Le Financial Times jette un regard optimiste sur le sommet, qu’on peut considérer comme un “succès” vu le contexte de crise liée au coronavirus. Le quotidien économique indique que, même si les six dernières années ont été les plus chaudes de l’histoire de la planète, les annonces de la Chine et de l’UE ou l’arrivée de Joe Biden à la Maison Blanche donnent des raisons d’espérer. Les ventes de véhicules électriques ont quadruplé entre 2015 et 2020, s’enthousiasme également le FT. “Pourrait-il s’agir d’un tournant ? Des scientifiques le pensent”, insiste le journal.
“Si l’on ne tenait compte que des promesses faites depuis trente ans, le problème du changement climatique serait déjà en voie de résolution”, nuance El Pais.

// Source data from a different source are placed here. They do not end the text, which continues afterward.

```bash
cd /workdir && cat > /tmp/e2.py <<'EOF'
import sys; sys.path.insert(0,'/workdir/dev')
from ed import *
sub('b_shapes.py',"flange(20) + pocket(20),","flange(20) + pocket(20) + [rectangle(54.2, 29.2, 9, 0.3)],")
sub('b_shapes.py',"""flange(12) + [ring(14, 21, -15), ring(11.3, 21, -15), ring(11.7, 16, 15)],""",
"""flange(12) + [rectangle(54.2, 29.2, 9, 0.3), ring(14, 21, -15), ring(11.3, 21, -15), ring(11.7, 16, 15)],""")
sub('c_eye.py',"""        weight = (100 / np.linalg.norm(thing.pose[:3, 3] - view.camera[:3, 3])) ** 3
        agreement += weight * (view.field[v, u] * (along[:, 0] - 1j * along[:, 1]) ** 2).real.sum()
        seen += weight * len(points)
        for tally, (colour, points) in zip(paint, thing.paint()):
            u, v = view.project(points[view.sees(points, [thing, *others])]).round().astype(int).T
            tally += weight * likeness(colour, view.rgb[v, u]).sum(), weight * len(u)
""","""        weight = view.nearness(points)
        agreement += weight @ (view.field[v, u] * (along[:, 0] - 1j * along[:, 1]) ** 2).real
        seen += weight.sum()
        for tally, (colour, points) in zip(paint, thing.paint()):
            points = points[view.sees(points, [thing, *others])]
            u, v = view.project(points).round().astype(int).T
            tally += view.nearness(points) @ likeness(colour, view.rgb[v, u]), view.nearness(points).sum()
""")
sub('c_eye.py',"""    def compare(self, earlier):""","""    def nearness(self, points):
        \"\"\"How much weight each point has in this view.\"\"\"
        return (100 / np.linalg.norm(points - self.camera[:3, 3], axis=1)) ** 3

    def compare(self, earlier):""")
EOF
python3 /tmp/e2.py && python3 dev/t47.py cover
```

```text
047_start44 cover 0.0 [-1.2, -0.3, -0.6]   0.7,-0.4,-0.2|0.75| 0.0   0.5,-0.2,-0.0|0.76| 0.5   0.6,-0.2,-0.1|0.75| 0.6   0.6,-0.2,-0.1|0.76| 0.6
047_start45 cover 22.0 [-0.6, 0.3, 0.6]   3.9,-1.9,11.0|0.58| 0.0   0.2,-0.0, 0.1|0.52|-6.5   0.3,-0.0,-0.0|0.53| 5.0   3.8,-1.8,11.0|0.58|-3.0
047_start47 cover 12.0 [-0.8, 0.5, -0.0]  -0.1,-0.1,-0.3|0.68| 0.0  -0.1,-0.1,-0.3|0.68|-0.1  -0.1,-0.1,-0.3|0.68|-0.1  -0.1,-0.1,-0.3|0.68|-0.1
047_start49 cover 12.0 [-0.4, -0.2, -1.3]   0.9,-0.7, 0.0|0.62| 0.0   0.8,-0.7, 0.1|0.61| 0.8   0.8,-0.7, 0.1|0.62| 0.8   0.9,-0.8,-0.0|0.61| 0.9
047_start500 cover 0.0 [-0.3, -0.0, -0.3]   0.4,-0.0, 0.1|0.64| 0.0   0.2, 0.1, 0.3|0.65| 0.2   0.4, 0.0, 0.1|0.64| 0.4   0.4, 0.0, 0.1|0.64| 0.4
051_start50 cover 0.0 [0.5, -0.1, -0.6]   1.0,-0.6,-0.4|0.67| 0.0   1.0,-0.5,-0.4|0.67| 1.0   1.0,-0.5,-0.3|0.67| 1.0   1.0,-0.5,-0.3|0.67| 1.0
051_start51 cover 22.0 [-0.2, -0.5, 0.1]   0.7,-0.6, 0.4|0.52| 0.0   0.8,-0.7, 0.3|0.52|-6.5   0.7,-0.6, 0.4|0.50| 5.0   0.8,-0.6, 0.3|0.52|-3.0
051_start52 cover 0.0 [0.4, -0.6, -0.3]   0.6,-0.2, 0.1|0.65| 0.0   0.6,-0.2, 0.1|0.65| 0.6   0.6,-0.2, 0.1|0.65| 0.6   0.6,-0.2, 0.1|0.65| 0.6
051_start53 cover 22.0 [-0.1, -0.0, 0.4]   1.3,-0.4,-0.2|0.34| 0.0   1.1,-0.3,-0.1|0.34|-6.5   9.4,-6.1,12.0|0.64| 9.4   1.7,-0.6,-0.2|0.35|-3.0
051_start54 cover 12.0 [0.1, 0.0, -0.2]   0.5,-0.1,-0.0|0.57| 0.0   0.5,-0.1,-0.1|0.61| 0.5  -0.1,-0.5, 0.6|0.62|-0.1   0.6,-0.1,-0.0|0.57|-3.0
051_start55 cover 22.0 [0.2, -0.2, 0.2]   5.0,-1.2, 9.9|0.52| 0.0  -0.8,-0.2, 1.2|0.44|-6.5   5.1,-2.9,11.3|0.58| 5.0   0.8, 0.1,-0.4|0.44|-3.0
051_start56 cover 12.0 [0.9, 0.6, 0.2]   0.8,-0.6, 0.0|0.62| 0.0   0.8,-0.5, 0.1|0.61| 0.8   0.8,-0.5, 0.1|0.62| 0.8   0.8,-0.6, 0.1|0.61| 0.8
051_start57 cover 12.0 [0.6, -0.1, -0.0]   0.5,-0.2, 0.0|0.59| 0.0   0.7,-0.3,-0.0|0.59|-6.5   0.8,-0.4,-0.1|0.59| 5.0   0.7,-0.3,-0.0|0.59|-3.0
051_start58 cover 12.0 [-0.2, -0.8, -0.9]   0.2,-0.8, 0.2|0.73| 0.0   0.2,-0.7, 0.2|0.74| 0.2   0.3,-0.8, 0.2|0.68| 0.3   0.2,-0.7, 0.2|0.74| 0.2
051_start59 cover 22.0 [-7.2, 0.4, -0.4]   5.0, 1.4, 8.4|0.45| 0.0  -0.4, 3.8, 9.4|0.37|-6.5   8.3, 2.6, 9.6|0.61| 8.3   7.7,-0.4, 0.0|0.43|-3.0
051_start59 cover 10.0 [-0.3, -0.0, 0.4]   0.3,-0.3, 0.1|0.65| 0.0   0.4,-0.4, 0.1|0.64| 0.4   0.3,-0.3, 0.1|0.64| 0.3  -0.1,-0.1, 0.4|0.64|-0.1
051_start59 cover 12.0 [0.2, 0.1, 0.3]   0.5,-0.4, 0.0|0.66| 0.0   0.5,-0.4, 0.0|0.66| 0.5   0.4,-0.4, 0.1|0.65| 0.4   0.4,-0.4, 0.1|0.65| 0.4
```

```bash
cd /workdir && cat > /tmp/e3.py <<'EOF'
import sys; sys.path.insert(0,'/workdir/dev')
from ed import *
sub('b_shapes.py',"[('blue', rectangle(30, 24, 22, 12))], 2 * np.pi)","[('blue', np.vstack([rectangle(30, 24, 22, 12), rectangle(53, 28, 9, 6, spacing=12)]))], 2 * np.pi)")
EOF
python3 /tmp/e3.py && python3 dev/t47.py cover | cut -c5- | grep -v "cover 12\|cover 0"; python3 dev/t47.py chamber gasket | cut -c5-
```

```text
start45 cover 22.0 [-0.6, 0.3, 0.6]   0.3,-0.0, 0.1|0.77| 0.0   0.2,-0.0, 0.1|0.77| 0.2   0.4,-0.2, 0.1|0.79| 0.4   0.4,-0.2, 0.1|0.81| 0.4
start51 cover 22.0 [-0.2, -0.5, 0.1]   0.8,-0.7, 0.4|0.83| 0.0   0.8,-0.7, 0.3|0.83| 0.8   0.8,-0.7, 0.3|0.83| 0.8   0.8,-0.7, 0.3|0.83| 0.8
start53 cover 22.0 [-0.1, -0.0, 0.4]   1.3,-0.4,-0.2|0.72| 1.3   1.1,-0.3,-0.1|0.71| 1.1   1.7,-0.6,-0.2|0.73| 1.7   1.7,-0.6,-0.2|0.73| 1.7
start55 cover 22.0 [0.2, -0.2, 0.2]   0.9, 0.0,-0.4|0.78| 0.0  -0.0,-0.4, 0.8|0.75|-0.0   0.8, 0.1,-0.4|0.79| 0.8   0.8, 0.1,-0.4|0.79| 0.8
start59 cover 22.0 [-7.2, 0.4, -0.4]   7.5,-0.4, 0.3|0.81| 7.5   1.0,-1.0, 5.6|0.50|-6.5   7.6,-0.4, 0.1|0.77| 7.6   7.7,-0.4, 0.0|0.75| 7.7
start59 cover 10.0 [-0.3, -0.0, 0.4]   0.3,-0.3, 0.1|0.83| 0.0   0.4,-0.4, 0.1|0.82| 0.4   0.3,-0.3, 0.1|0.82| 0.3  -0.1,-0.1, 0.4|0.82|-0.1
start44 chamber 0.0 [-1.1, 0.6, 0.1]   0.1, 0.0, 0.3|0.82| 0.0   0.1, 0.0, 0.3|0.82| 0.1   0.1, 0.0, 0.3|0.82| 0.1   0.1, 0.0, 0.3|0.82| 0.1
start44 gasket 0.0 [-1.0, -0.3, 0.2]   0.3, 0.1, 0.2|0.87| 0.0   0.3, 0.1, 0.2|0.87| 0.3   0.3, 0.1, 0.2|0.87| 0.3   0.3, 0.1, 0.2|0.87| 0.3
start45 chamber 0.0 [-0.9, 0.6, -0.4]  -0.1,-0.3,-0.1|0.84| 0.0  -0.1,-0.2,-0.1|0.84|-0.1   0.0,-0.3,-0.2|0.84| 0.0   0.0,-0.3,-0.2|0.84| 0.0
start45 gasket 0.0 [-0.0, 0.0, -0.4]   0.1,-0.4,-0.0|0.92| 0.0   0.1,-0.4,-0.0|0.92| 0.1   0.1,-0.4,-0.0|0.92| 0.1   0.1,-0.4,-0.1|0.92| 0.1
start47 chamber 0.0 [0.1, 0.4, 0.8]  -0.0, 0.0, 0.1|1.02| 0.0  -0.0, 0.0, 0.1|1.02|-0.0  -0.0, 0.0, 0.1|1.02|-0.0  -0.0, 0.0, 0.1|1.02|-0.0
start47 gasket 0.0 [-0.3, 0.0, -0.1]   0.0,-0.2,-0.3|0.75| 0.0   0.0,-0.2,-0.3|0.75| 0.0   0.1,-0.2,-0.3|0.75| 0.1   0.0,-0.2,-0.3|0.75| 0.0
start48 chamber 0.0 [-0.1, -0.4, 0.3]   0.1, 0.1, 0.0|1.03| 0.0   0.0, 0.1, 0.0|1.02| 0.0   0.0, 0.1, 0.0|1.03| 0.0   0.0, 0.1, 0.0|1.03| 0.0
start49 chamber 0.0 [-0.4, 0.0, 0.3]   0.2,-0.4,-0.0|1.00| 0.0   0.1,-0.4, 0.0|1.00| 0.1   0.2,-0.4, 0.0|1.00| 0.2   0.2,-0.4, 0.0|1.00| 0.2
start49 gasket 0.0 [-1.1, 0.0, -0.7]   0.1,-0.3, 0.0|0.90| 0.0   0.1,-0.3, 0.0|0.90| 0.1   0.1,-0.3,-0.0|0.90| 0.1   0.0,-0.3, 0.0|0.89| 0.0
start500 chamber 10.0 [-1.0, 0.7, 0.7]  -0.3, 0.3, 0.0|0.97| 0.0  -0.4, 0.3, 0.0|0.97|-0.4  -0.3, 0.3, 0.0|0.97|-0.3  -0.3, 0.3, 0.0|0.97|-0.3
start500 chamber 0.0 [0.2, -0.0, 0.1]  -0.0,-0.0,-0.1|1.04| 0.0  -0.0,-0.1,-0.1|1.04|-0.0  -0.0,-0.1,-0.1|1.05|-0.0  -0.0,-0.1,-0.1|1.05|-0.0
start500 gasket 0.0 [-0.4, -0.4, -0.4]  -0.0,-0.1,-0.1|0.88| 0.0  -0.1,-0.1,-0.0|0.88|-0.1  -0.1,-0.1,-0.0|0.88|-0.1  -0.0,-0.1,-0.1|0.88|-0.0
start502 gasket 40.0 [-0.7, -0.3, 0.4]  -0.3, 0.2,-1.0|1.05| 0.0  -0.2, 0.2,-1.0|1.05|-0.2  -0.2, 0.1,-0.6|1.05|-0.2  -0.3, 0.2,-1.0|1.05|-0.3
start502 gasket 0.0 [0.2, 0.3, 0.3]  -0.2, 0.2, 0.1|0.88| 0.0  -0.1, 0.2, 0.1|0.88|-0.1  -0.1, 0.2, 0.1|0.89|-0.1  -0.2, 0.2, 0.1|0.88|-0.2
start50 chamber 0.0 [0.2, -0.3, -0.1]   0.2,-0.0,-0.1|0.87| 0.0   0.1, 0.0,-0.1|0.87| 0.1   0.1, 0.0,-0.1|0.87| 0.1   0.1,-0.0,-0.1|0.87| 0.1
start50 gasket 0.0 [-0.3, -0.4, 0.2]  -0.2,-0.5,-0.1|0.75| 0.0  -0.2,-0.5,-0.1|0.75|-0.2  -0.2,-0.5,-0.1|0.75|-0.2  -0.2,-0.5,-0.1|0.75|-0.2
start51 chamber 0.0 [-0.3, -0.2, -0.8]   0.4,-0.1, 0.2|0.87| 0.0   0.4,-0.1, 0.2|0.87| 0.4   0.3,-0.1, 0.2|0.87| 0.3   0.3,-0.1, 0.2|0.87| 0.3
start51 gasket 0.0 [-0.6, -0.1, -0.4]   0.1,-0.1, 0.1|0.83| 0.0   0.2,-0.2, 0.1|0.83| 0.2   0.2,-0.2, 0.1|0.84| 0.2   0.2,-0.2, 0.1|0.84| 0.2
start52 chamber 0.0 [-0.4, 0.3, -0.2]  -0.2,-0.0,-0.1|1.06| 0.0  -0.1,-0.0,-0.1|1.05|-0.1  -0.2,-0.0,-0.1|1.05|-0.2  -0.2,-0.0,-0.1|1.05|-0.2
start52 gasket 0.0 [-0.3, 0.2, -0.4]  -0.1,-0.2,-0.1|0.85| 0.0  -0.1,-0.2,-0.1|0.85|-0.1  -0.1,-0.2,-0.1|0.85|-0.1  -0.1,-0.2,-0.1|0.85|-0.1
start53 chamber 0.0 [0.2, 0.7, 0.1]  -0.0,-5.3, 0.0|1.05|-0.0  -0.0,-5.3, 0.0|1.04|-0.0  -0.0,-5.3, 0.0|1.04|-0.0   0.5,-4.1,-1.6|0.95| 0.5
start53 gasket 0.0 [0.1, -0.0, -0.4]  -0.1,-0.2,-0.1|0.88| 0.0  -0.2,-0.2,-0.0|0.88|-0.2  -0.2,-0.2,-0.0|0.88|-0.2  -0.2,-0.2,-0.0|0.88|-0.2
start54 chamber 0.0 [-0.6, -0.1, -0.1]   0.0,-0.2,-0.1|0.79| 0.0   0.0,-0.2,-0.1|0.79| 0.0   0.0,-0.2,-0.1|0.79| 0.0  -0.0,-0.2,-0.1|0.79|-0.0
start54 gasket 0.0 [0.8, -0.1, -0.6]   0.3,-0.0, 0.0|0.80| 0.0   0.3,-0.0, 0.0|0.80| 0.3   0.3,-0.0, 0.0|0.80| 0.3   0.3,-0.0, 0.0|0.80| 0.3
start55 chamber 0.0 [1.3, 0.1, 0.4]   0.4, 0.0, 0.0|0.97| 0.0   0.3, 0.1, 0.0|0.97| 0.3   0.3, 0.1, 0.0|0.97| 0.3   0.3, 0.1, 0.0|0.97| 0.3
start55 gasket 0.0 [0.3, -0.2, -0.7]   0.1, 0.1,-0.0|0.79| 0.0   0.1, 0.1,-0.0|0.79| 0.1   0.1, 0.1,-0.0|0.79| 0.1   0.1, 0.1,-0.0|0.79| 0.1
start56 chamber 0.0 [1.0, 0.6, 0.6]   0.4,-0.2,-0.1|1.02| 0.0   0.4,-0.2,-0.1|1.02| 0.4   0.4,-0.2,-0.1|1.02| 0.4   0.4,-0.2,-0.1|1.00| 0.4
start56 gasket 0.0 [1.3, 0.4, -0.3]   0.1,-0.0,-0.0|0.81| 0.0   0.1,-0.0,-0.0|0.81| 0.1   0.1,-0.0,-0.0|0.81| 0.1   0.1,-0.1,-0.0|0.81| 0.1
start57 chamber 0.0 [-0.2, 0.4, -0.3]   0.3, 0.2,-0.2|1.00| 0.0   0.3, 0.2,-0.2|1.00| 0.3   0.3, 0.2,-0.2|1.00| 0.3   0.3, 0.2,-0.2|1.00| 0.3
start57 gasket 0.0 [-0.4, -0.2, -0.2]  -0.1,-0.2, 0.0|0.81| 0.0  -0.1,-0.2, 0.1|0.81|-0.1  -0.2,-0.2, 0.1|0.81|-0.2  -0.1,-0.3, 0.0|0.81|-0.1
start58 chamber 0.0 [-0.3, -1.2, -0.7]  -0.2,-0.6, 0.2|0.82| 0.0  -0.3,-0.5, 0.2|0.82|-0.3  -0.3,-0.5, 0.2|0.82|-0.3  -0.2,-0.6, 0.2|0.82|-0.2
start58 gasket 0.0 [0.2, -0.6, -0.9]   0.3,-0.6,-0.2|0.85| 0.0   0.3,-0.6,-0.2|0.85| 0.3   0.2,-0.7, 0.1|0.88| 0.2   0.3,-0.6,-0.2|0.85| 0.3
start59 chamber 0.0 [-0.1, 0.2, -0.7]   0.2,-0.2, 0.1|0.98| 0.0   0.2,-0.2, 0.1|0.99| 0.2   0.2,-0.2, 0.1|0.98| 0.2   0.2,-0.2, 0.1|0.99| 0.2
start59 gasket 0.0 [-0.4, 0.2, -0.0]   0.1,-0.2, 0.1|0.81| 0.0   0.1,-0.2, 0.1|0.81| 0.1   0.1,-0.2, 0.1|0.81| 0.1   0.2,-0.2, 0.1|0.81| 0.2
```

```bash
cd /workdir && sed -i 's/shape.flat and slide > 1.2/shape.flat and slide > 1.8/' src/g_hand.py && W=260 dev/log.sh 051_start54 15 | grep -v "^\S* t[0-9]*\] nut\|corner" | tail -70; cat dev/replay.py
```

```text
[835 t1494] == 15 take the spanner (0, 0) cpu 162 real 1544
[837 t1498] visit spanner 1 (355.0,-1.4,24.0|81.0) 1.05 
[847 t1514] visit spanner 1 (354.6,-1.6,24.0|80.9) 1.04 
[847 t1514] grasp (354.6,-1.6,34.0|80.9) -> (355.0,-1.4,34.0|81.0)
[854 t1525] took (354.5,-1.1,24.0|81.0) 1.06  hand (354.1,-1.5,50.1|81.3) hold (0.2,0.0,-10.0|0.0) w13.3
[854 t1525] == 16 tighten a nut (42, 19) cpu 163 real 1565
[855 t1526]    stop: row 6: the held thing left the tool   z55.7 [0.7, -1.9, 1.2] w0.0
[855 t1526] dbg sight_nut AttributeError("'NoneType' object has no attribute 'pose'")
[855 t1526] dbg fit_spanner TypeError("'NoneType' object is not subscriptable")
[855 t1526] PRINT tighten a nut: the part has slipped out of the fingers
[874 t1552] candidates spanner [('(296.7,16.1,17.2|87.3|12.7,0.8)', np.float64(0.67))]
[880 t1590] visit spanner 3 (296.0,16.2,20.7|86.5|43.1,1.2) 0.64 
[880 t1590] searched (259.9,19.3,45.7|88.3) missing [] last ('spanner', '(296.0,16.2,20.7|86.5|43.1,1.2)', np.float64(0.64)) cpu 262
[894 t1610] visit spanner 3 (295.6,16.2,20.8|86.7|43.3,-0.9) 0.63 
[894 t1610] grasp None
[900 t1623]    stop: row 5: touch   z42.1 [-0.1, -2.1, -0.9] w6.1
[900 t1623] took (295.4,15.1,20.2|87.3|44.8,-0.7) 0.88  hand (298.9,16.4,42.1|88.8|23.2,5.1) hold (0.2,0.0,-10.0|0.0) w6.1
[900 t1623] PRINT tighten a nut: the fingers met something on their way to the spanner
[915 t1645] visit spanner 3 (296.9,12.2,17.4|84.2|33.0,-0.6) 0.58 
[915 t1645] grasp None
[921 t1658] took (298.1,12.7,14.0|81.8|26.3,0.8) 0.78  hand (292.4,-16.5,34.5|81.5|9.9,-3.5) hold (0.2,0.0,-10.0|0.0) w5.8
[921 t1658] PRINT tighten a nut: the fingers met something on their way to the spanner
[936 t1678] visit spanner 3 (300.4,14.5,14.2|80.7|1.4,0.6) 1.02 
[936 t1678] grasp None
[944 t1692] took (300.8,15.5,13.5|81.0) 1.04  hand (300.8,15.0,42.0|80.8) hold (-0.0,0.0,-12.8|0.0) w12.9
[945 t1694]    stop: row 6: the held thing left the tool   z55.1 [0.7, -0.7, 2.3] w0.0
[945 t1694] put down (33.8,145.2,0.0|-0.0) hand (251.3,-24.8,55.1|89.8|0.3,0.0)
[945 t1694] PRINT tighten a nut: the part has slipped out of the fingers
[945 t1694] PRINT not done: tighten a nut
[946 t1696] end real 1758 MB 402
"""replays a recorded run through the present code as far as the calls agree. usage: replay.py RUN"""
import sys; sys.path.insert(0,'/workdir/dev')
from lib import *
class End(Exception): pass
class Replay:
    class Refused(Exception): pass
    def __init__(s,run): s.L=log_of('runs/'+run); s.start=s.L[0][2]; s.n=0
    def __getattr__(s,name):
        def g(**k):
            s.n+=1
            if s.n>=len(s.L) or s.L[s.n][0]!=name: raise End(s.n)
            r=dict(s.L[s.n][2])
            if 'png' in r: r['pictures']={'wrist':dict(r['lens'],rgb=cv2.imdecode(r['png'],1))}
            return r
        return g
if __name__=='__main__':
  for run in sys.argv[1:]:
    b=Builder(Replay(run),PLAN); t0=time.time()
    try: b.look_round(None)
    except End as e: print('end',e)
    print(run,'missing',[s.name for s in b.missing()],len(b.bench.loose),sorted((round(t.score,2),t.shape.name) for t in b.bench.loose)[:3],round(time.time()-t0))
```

Le quotidien madrilène est bien forcé de constater que “si les effets du changement climatique sont subis par tous les pays”, six régions sont directement responsables de 70 % des émissions mondiales : la Chine, les États-Unis, l’Union européenne, l’Inde, la Russie et le Japon.
Xi Jinping a donné peu de détails sur les réductions à venir lors de la prochaine décennie, Narendra Modi n’a pris aucun engagement sur la production indienne de charbon, déplore le Guardian, qui a interviewé Tim Gore, en charge du climat à l’ONG Oxfam. Pour lui,
Le sommet de l’ambition sur le climat a manqué de réelle ambition.”
D’après lui, les politiques actuelles ne permettront pas de limiter la hausse des températures à 1,5 degré d’ici la fin du siècle, l’objectif de l’Accord de Paris.
António Guterres appelle donc à déclarer un état d’urgence climatique. Le secrétaire général des Nations unies écrit dans une tribune publiée par Le Temps que “les grands indicateurs climatiques sont de moins en moins bons. Si le Covid‑19 s’est accompagné d’une réduction temporaire des émissions, on observe toujours des niveaux record de dioxyde de carbone, et la tendance est à la hausse”. Il prévient qu’“un retour à l’ancien monde, plein d’inégalités et de fragilité, n’est plus envisageable. L’heure est venue de s’engager sur une voie plus sûre et durable. C’est un test de notre volonté politique, mais c’est aussi un test moral que nous devons passer de toute urgence”.